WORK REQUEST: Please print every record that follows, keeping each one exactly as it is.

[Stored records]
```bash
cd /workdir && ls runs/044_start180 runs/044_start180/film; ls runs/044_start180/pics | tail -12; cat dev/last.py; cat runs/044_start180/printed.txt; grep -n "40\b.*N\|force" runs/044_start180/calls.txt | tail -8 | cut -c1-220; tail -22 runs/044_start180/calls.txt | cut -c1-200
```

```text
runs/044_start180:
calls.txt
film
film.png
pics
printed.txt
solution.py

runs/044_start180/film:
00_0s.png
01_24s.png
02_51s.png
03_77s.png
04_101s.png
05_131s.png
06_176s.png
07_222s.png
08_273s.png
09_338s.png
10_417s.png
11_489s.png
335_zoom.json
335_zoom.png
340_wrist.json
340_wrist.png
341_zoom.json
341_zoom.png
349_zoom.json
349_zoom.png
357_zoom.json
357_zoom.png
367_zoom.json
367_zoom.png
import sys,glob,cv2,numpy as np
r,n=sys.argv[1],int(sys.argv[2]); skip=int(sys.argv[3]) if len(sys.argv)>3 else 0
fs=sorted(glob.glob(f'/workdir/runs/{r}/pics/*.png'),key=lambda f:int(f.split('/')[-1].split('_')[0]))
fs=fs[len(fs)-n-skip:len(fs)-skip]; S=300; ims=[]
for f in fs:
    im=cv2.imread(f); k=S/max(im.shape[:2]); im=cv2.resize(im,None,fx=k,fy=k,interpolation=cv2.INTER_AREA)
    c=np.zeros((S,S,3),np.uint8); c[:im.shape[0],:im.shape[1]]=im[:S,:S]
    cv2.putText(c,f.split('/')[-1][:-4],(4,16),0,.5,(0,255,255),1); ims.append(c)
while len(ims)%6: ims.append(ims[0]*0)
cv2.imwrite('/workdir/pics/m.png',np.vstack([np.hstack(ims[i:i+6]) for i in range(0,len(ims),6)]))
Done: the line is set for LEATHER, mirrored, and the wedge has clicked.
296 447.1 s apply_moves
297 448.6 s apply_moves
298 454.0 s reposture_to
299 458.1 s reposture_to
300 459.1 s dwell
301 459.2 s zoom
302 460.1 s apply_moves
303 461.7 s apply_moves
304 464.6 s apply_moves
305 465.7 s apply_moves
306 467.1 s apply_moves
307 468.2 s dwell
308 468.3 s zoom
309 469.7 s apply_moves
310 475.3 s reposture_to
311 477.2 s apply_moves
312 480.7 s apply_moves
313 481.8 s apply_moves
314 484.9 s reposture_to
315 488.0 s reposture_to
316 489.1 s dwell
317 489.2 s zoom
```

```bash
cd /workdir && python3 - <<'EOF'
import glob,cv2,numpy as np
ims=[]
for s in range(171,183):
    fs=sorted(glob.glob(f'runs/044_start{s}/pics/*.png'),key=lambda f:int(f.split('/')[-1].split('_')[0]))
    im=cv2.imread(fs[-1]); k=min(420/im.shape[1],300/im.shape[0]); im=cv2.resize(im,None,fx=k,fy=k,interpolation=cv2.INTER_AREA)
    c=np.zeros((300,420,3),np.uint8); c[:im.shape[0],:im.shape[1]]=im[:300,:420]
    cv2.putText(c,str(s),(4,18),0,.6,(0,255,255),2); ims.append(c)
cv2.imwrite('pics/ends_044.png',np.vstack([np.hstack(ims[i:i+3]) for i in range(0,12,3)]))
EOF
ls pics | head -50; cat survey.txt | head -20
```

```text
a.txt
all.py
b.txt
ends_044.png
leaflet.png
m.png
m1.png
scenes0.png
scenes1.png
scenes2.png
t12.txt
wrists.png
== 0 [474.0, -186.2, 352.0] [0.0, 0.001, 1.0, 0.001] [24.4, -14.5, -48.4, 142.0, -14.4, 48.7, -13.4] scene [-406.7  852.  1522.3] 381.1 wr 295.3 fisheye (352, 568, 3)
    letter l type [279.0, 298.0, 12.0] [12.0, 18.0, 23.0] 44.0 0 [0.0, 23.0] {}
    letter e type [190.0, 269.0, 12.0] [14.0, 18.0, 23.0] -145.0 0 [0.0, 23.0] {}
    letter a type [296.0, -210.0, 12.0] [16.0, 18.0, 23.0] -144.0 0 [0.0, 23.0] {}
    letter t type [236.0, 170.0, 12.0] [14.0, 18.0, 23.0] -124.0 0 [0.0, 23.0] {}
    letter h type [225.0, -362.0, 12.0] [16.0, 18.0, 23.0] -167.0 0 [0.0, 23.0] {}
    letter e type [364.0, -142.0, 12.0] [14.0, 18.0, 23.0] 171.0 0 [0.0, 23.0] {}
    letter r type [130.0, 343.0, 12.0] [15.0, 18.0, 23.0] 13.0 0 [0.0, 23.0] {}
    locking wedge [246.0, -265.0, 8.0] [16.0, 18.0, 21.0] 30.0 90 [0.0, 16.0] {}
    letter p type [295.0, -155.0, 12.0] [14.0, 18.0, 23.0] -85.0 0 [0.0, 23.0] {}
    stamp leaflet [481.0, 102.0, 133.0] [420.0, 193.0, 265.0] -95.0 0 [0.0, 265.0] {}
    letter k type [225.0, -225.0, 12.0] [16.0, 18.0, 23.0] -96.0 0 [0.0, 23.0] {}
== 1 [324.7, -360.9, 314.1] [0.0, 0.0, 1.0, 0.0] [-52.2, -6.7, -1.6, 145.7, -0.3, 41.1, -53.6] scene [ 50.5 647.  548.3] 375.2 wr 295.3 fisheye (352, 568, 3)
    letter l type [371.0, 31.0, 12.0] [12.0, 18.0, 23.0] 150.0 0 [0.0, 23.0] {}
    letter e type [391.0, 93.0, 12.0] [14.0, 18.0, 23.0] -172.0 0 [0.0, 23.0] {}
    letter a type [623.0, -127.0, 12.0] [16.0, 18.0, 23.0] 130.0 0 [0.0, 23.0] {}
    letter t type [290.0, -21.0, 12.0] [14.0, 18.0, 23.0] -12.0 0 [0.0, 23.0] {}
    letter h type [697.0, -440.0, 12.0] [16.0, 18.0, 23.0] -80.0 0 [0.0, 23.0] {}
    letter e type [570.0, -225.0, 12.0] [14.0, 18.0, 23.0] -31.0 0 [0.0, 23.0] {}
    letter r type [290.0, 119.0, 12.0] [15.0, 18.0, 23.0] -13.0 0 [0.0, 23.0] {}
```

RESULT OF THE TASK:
```bash
cd /workdir && ls runs/044_start180 runs/044_start180/film; ls runs/044_start180/pics | tail -12; cat dev/last.py; cat runs/044_start180/printed.txt; grep -n "40\b.*N\|force" runs/044_start180/calls.txt | tail -8 | cut -c1-220; tail -22 runs/044_start180/calls.txt | cut -c1-200
```

```text
runs/044_start180:
calls.txt
film
film.png
pics
printed.txt
solution.py

runs/044_start180/film:
00_0s.png
01_24s.png
02_51s.png
03_77s.png
04_101s.png
05_131s.png
06_176s.png
07_222s.png
08_273s.png
09_338s.png
10_417s.png
11_489s.png
335_zoom.json
335_zoom.png
340_wrist.json
340_wrist.png
341_zoom.json
341_zoom.png
349_zoom.json
349_zoom.png
357_zoom.json
357_zoom.png
367_zoom.json
367_zoom.png
import sys,glob,cv2,numpy as np
r,n=sys.argv[1],int(sys.argv[2]); skip=int(sys.argv[3]) if len(sys.argv)>3 else 0
fs=sorted(glob.glob(f'/workdir/runs/{r}/pics/*.png'),key=lambda f:int(f.split('/')[-1].split('_')[0]))
fs=fs[len(fs)-n-skip:len(fs)-skip]; S=300; ims=[]
for f in fs:
    im=cv2.imread(f); k=S/max(im.shape[:2]); im=cv2.resize(im,None,fx=k,fy=k,interpolation=cv2.INTER_AREA)
    c=np.zeros((S,S,3),np.uint8); c[:im.shape[0],:im.shape[1]]=im[:S,:S]
    cv2.putText(c,f.split('/')[-1][:-4],(4,16),0,.5,(0,255,255),1); ims.append(c)
while len(ims)%6: ims.append(ims[0]*0)
cv2.imwrite('/workdir/pics/m.png',np.vstack([np.hstack(ims[i:i+6]) for i in range(0,len(ims),6)]))
Done: the line is set for LEATHER, mirrored, and the wedge has clicked.
296 447.1 s apply_moves
297 448.6 s apply_moves
298 454.0 s reposture_to
299 458.1 s reposture_to
300 459.1 s dwell
301 459.2 s zoom
302 460.1 s apply_moves
303 461.7 s apply_moves
304 464.6 s apply_moves
305 465.7 s apply_moves
306 467.1 s apply_moves
307 468.2 s dwell
308 468.3 s zoom
309 469.7 s apply_moves
310 475.3 s reposture_to
311 477.2 s apply_moves
312 480.7 s apply_moves
313 481.8 s apply_moves
314 484.9 s reposture_to
315 488.0 s reposture_to
316 489.1 s dwell
317 489.2 s zoom
```

```bash
cd /workdir && python3 - <<'EOF'
import glob,cv2,numpy as np
ims=[]
for s in range(171,183):
    fs=sorted(glob.glob(f'runs/044_start{s}/pics/*.png'),key=lambda f:int(f.split('/')[-1].split('_')[0]))
    im=cv2.imread(fs[-1]); k=min(420/im.shape[1],300/im.shape[0]); im=cv2.resize(im,None,fx=k,fy=k,interpolation=cv2.INTER_AREA)
    c=np.zeros((300,420,3),np.uint8); c[:im.shape[0],:im.shape[1]]=im[:300,:420]
    cv2.putText(c,str(s),(4,18),0,.6,(0,255,255),2); ims.append(c)
cv2.imwrite('pics/ends_044.png',np.vstack([np.hstack(ims[i:i+3]) for i in range(0,12,3)]))
EOF
ls pics | head -50; cat survey.txt | head -20
```

```text
a.txt
all.py
b.txt
ends_044.png
leaflet.png
m.png
m1.png
scenes0.png
scenes1.png
scenes2.png
t12.txt
wrists.png
== 0 [474.0, -186.2, 352.0] [0.0, 0.001, 1.0, 0.001] [24.4, -14.5, -48.4, 142.0, -14.4, 48.7, -13.4] scene [-406.7  852.  1522.3] 381.1 wr 295.3 fisheye (352, 568, 3)
    letter l type [279.0, 298.0, 12.0] [12.0, 18.0, 23.0] 44.0 0 [0.0, 23.0] {}
    letter e type [190.0, 269.0, 12.0] [14.0, 18.0, 23.0] -145.0 0 [0.0, 23.0] {}
    letter a type [296.0, -210.0, 12.0] [16.0, 18.0, 23.0] -144.0 0 [0.0, 23.0] {}
    letter t type [236.0, 170.0, 12.0] [14.0, 18.0, 23.0] -124.0 0 [0.0, 23.0] {}
    letter h type [225.0, -362.0, 12.0] [16.0, 18.0, 23.0] -167.0 0 [0.0, 23.0] {}
    letter e type [364.0, -142.0, 12.0] [14.0, 18.0, 23.0] 171.0 0 [0.0, 23.0] {}
    letter r type [130.0, 343.0, 12.0] [15.0, 18.0, 23.0] 13.0 0 [0.0, 23.0] {}
    locking wedge [246.0, -265.0, 8.0] [16.0, 18.0, 21.0] 30.0 90 [0.0, 16.0] {}
    letter p type [295.0, -155.0, 12.0] [14.0, 18.0, 23.0] -85.0 0 [0.0, 23.0] {}
    stamp leaflet [481.0, 102.0, 133.0] [420.0, 193.0, 265.0] -95.0 0 [0.0, 265.0] {}
    letter k type [225.0, -225.0, 12.0] [16.0, 18.0, 23.0] -96.0 0 [0.0, 23.0] {}
== 1 [324.7, -360.9, 314.1] [0.0, 0.0, 1.0, 0.0] [-52.2, -6.7, -1.6, 145.7, -0.3, 41.1, -53.6] scene [ 50.5 647.  548.3] 375.2 wr 295.3 fisheye (352, 568, 3)
    letter l type [371.0, 31.0, 12.0] [12.0, 18.0, 23.0] 150.0 0 [0.0, 23.0] {}
    letter e type [391.0, 93.0, 12.0] [14.0, 18.0, 23.0] -172.0 0 [0.0, 23.0] {}
    letter a type [623.0, -127.0, 12.0] [16.0, 18.0, 23.0] 130.0 0 [0.0, 23.0] {}
    letter t type [290.0, -21.0, 12.0] [14.0, 18.0, 23.0] -12.0 0 [0.0, 23.0] {}
    letter h type [697.0, -440.0, 12.0] [16.0, 18.0, 23.0] -80.0 0 [0.0, 23.0] {}
    letter e type [570.0, -225.0, 12.0] [14.0, 18.0, 23.0] -31.0 0 [0.0, 23.0] {}
    letter r type [290.0, 119.0, 12.0] [15.0, 18.0, 23.0] -13.0 0 [0.0, 23.0] {}
```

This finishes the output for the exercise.